Le faltó añadir la coletilla "valga la redundancia" y el resultado hubiera sido como para recoger firmas, pero Aguirre tiene muy buen corazón y no suele excederse con el adversario excepto cuando acude a los micrófonos de la SER, y ello por estrictas razones de legítima defensa como es bien sabido.
Es dudoso que el presidente del Gobierno haya interpretado esa serie de adjetivos como una ofensa, pues, en efecto, sus prioridades políticas son las mismas que los sindicalistas, su ideología retrógrada y su conducta con los otros "agentes sociales" más propia de un piquetero.

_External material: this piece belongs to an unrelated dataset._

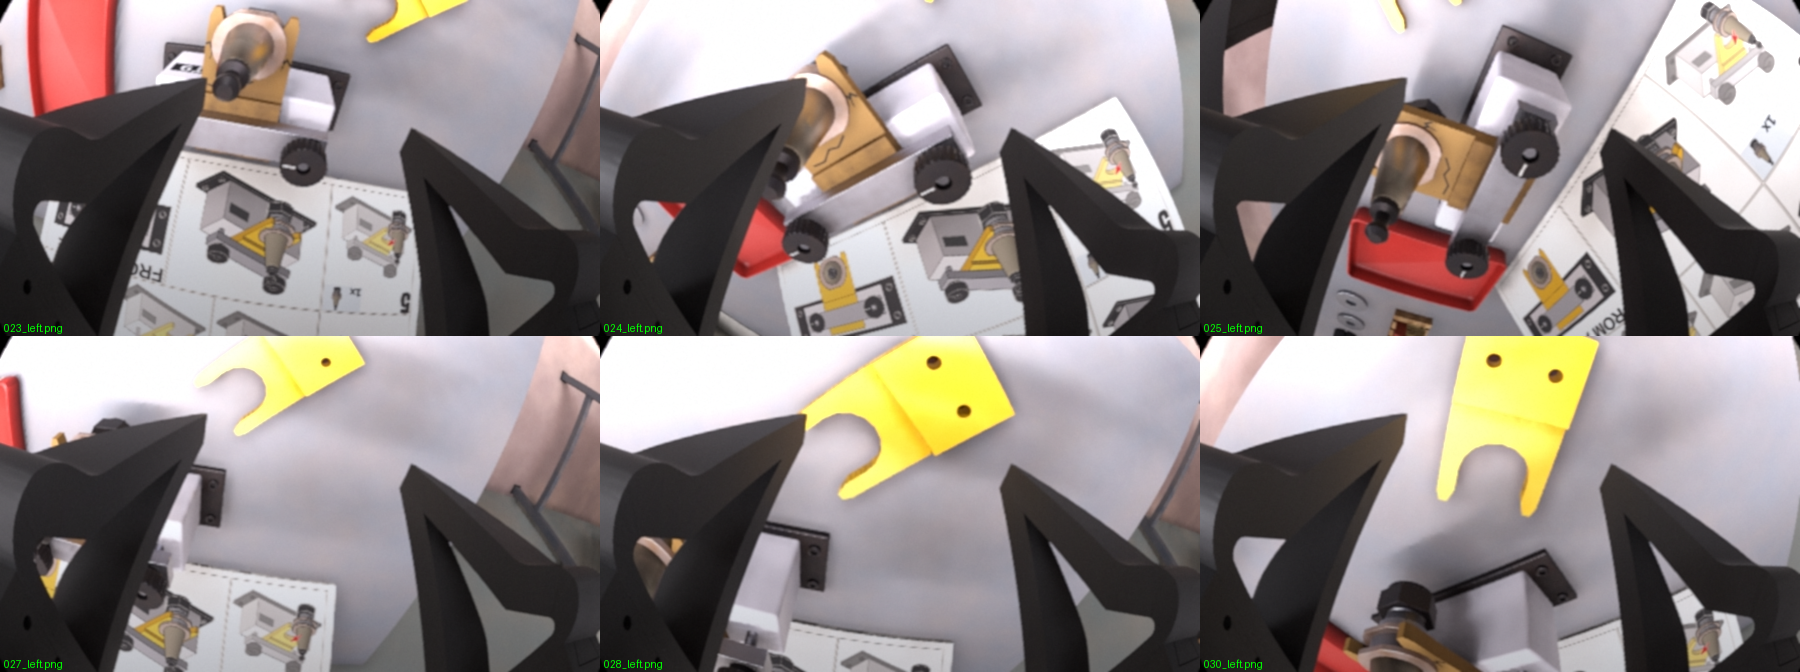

En realidad, lo que hizo Esperanza Aguirre fue definir al personaje con tres simples trazos con los que todos deberíamos estar de acuerdo, comenzando por los empresarios del sindicalismo y sus liberados (de trabajar) gracias al dinero ajeno, y terminando por el propio Zapatero, pues el mayor mérito que puede recibir un líder identificado con un lobby y una causa es que el adversario político dé por sentada esa feliz conjunción.
Con pañuelo rojo en las fiestas mineras o su corbata de diseño en La Moncloa bramando contra la patronal, el comportamiento de Zapatero es exactamente el descrito por la presidenta madrileña, a mayor gloria del movimiento sindicalista español, felizmente anclado en el siglo XIX. Para Zapatero, como para la mayoría de los camaradas sindicalistas, el capitalismo es el culpable de todos los males planetarios, los empresarios unos egoístas sin escrúpulos que roban el fruto del trabajo de las clases proletarias y el Estado el bien supremo cuya principal misión es trincar dinero de los bolsillos decentes para dar subsidios a sus votantes cautivos.
Cuentan las crónicas que Zapatero aceptó las excusas presentadas por Aguirre en un tono de gran cordialidad. No podía ser de otra forma; no había nada que perdonar.